Cliff begann zu lachen.
»Richtig!« stellte er fest und winkte dem Mädchen hinter der Bar mit der Hand. »Ich habe dich gefragt, ob du noch einen Cognac willst.«
»Ja, bitte!« Sigbjörnson nickte ergeben.
Die Gläser kamen; hohe, schlanke Zylinder mit einem selbstleuchtenden Fuß. Die Beleuchtung bewirkte, daß der Alkohol wie ein kostbarer Stein wirkte.
»Aber dann muß ich gehen«, sagte Hasso. »Sonst wird Ingrid böse.«
»Vollkommen zu Recht«, warf McLane ein.
Sigbjörnson hatte ein Problem. McLane erkannte es klar, zumal Hassos blaue Augen unsicher wirkten. Der Commander drehte das Glas zwischen den Fingern und wartete.
»Sag mal, Cliff - möchtest du nicht noch auf einen Sprung mitkommen?«
McLane begann, schallend zu lachen. Einige Gäste drehten sich um.
»Ach du Schreck!« sagte er und begriff schlagartig, welcher Art das Problem Hassos war. »So sieht es also wieder einmal aus!«
»Ja, Cliff - ich habe es ihr fest versprochen.«
»Wie oft hast du es ihr eigentlich schon >fest versprochen^« fragte Cliff und lachte noch immer. »Glaubt sie dir eigentlich überhaupt noch etwas, Has-so?«
Hasso nickte und schien zu glauben, was er sagte.
»Es ist mein Ernst. Ich höre auf!«
Cliff trank einen tiefen Schluck aus dem Glas und stellte es vor sich auf die Bar zurück. Dann bohrten sich seine braunen Augen in das Gesicht des Ingenieurs.

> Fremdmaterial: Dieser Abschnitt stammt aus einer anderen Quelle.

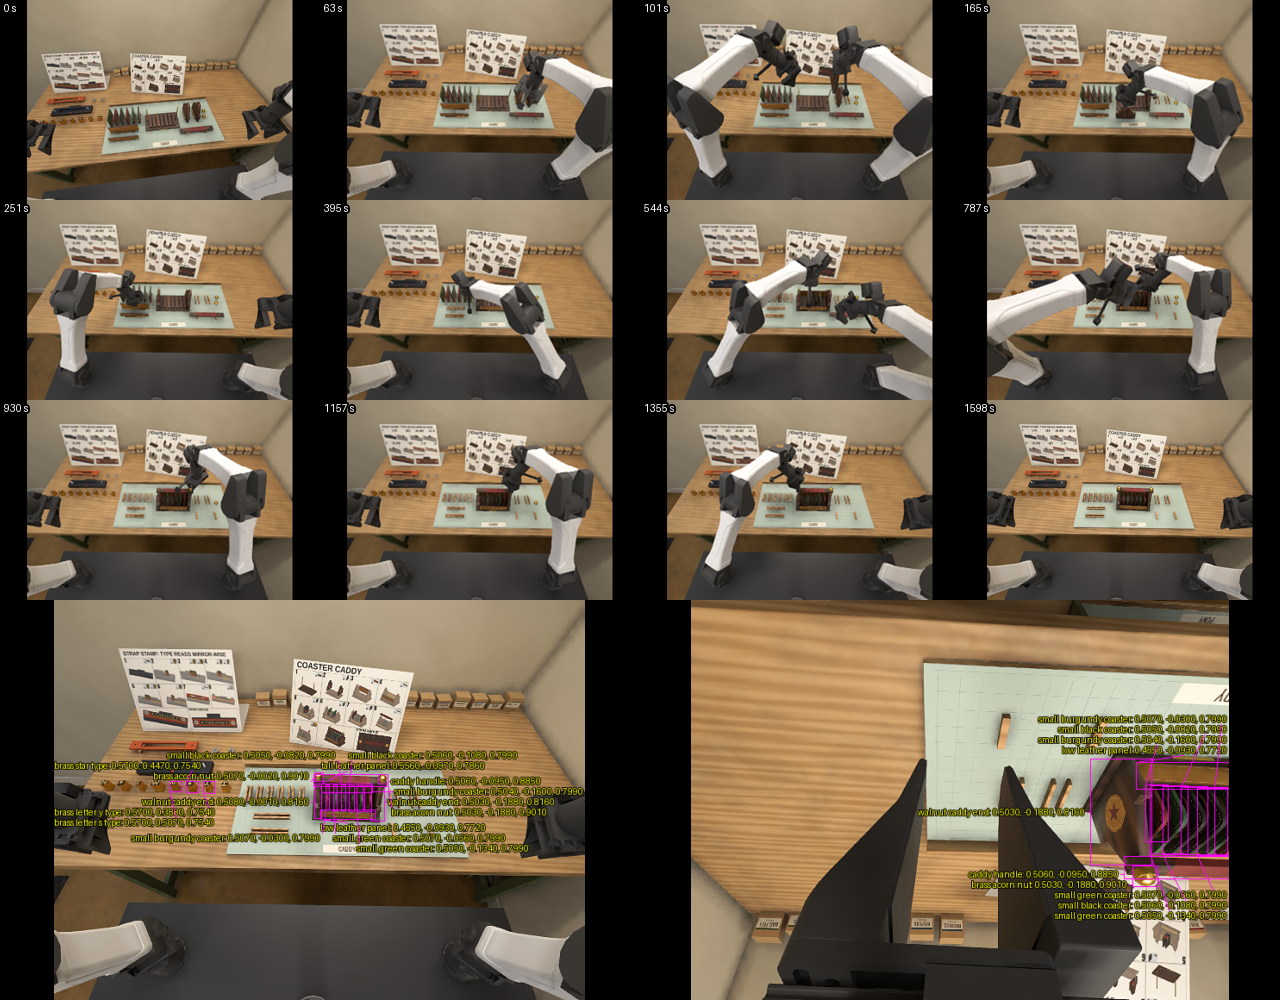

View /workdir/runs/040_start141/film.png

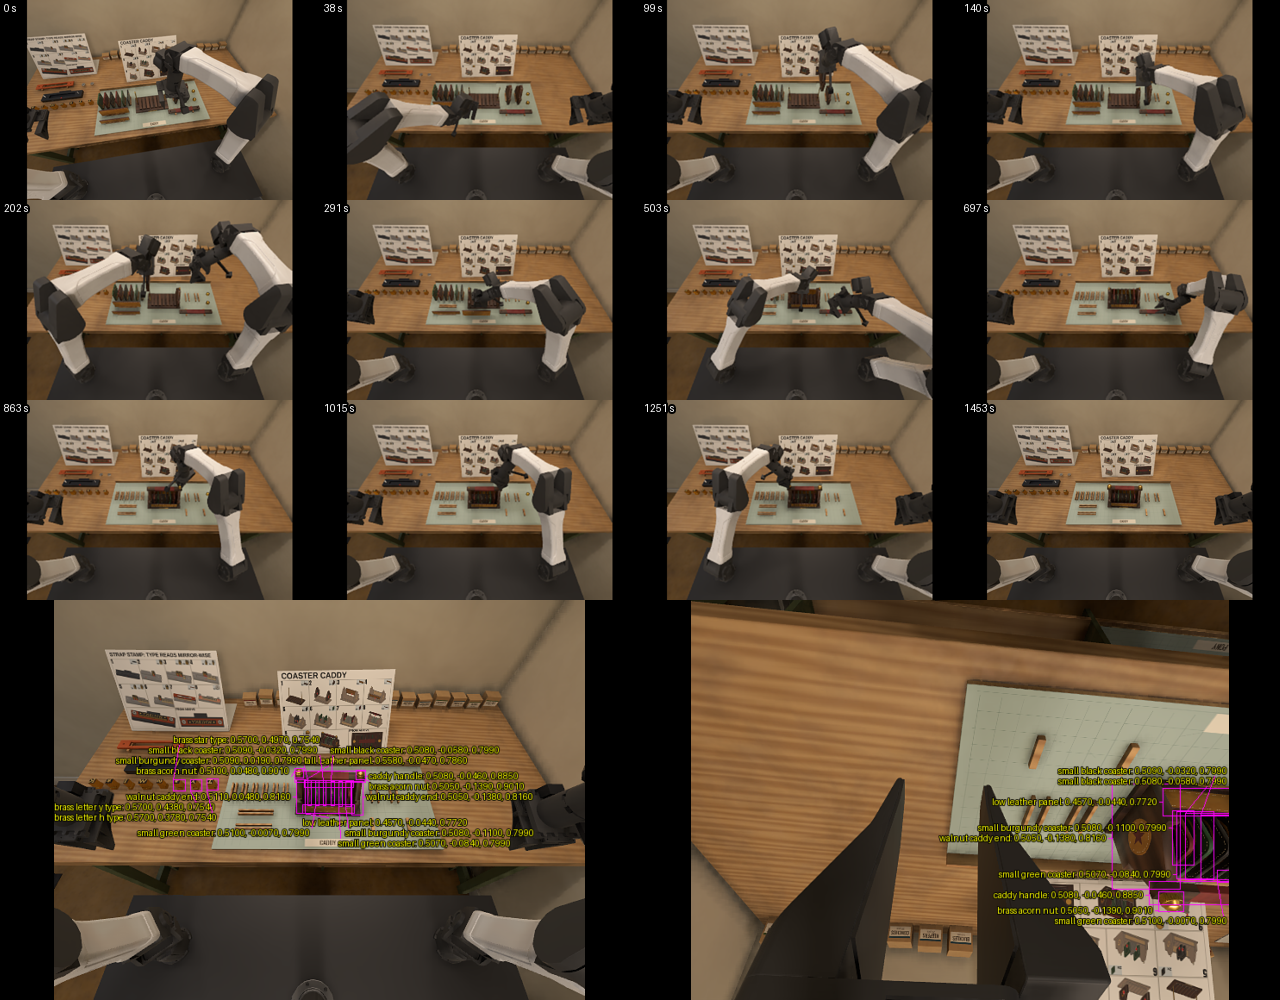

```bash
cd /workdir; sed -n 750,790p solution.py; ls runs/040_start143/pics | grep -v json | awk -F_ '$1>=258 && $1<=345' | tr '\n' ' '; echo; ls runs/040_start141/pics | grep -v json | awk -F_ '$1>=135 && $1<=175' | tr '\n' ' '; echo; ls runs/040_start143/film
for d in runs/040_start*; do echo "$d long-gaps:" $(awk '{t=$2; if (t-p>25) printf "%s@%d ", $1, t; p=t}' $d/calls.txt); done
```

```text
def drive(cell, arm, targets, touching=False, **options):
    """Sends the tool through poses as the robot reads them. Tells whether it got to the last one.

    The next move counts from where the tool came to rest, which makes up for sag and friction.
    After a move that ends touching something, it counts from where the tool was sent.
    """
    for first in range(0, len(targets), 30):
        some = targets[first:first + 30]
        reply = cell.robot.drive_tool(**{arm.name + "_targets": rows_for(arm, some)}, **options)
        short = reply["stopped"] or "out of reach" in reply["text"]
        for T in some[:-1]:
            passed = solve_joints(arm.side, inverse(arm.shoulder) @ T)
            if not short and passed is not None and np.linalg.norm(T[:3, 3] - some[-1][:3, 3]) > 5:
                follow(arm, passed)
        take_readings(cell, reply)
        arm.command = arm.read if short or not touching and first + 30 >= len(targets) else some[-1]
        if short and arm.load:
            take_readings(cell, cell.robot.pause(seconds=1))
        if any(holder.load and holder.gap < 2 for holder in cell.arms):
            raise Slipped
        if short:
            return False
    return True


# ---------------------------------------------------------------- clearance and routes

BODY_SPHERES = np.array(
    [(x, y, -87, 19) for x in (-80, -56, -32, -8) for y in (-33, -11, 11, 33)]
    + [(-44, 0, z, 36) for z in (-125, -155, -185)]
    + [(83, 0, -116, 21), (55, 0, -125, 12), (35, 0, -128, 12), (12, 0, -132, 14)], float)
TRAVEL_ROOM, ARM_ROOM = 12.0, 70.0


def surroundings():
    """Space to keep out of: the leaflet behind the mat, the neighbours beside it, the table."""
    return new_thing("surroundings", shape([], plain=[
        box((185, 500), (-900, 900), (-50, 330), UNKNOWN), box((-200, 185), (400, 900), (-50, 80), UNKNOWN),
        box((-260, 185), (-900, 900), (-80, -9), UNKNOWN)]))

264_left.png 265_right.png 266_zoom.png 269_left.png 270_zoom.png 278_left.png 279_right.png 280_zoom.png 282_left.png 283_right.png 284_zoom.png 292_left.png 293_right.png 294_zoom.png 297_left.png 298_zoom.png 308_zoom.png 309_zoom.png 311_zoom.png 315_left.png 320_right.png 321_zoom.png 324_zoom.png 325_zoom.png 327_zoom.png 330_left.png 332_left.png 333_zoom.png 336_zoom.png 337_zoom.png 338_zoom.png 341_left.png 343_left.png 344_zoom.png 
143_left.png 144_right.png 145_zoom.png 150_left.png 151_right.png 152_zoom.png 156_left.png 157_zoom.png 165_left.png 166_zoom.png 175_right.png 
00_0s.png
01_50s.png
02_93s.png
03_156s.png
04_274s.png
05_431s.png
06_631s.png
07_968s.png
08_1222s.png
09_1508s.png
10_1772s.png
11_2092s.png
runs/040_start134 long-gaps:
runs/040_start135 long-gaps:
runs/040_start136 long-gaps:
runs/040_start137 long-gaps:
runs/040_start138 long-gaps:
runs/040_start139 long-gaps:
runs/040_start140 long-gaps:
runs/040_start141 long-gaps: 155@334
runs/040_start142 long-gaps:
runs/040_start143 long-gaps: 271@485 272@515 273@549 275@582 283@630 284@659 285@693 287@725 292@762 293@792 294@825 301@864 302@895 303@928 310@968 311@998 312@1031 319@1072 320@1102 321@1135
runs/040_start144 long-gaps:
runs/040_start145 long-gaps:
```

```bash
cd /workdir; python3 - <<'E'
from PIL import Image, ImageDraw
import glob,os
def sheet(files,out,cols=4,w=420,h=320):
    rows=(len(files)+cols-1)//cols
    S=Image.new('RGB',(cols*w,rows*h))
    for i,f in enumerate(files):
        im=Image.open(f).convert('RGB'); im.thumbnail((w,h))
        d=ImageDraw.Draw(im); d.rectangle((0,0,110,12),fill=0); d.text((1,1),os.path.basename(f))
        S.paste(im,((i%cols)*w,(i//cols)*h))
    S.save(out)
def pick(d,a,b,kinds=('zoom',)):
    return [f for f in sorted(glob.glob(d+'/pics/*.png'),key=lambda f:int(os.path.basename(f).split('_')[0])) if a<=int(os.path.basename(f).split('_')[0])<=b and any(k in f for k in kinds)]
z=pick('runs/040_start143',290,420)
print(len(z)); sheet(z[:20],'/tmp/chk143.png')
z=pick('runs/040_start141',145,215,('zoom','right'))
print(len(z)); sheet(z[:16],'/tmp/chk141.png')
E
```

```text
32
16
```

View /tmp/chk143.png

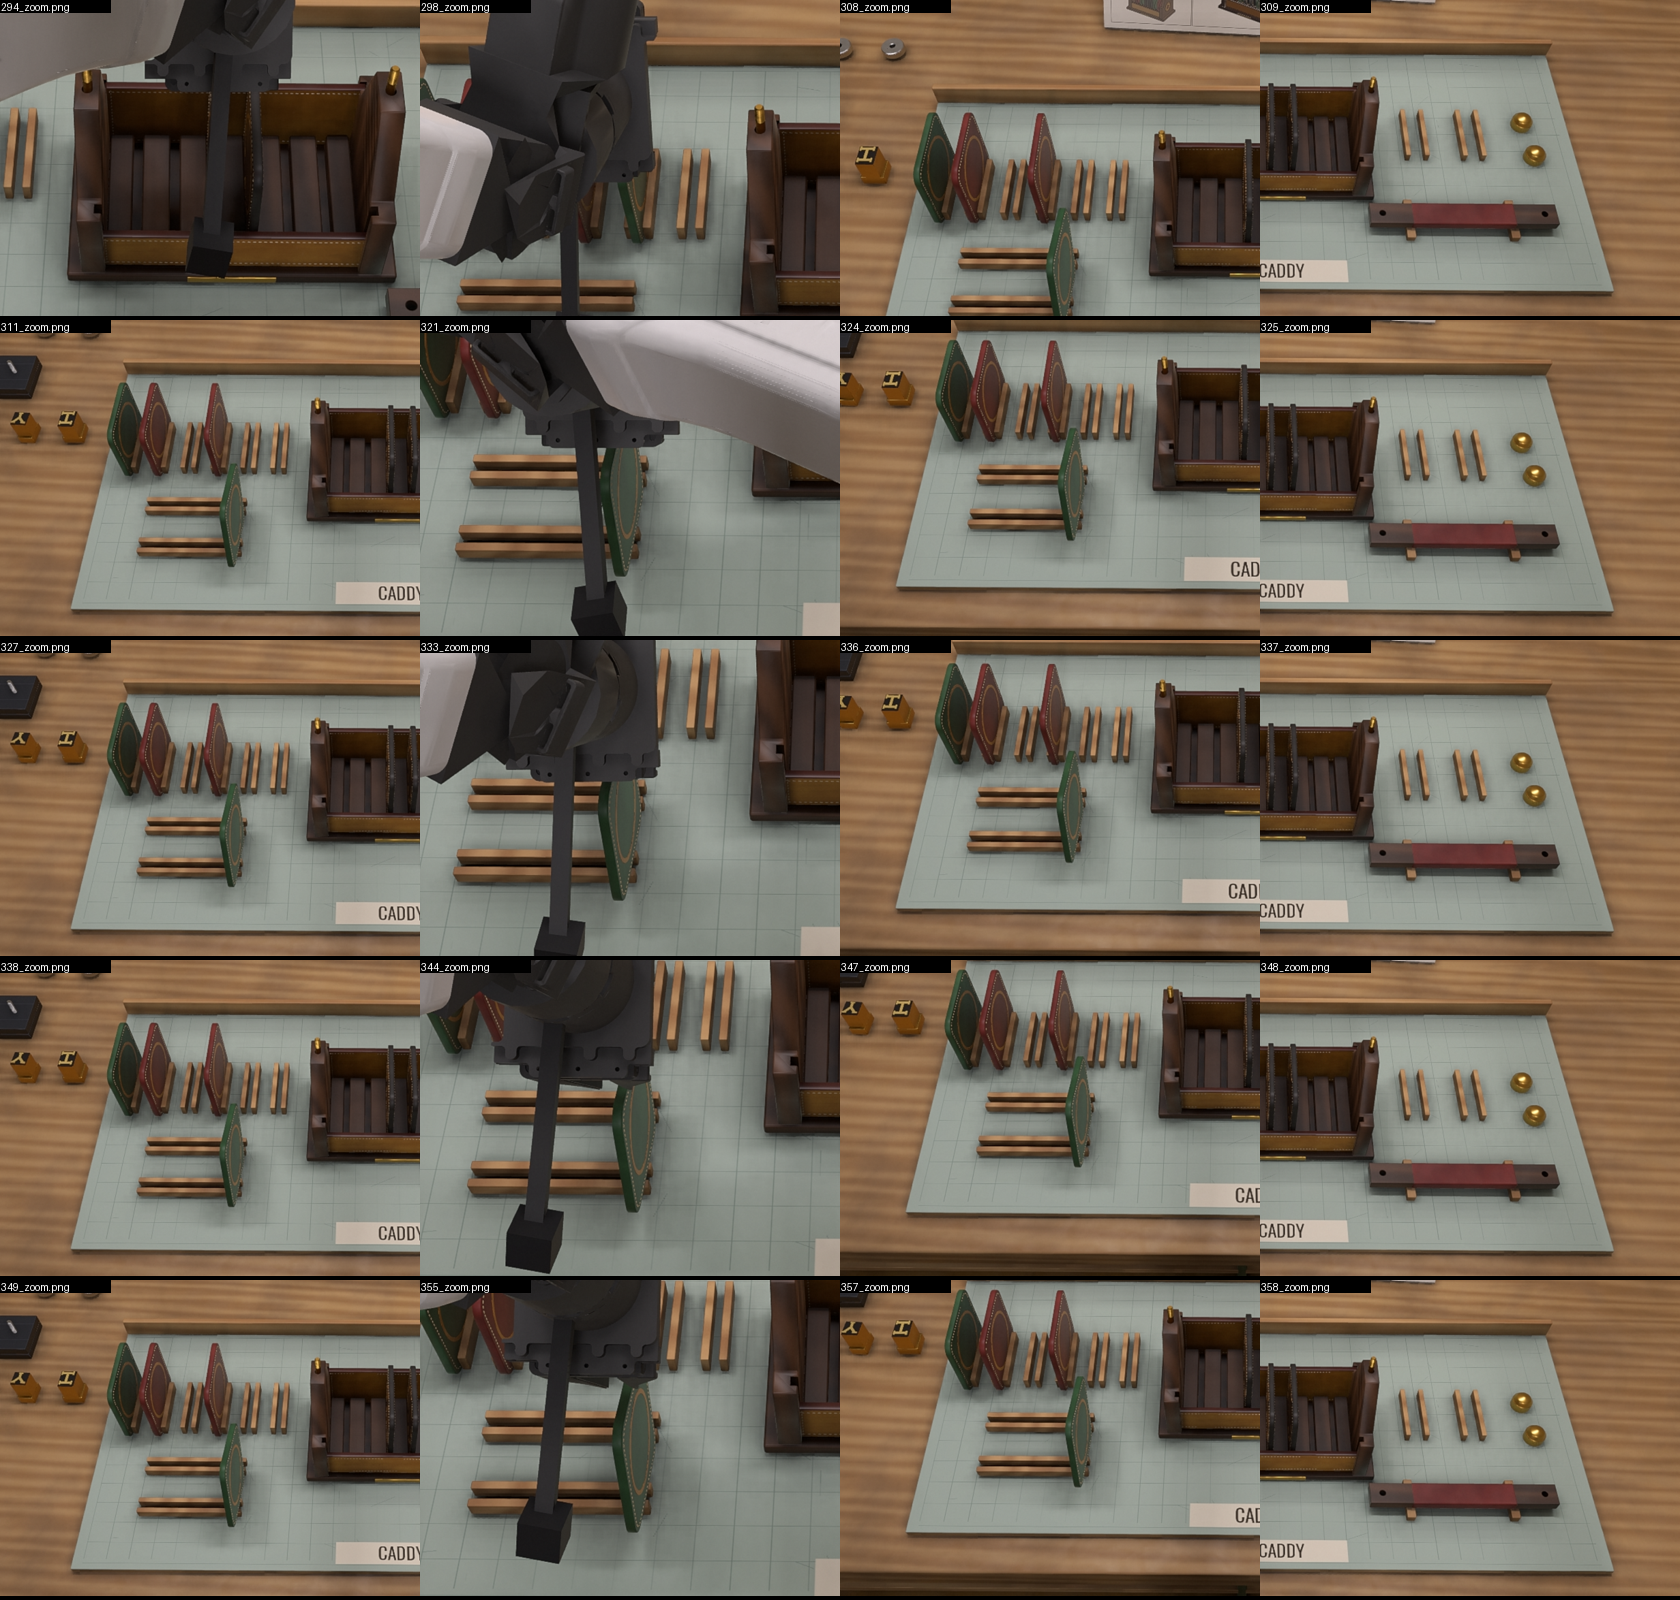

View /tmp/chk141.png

»Ist das dein Ernst, Hasso?« fragte der Commander ruhig. »Oder war es dein Ernst?«
Hasso war weniger ein Mann der Worte als einer der Taten. Es gab keinen einzigen Millimeter seines Maschinenraumes und des Kampfstandes, den er nicht genau kannte; sollte er komplizierte Vorgänge seines Innenlebens darlegen, begann er zu improvisieren. Er strich zögernd über sein weißes Haar, das er in die Stirn gebürstet hatte.
»Du mußt mit ihr reden, McLane!« erklärte er kategorisch.
»Ich weiß«, erwiderte Cliff und nickte.
Hasso hakte seinen langen Zeigefinger in die Gürtelschließe Cliffs ein und zog den Commander zwanzig Zentimeter zu sich heran.
»Ohne dich traue ich mich nicht heim, Cliff.«
Das Grinsen, mit dem McLane seinen Ingenieur ansah, hatte nichts Ironisches an sich; es war der Ausdruck tiefer und verständnisvoller Kameradschaft zwischen Männern. Als McLane auf die Tanzfläche blickte, sah er eine schlanke blonde Frau. Sie bahnte sich einen Weg durch die Tanzenden. McLanes Zeigefinger deutete dicht neben Hassos Nase nach hinten, und Cliff sagte trocken: »Dein Problem scheint gelöst zu sein.«
Hasso drehte sich herum und versteifte sich, als er seine Frau erblickte.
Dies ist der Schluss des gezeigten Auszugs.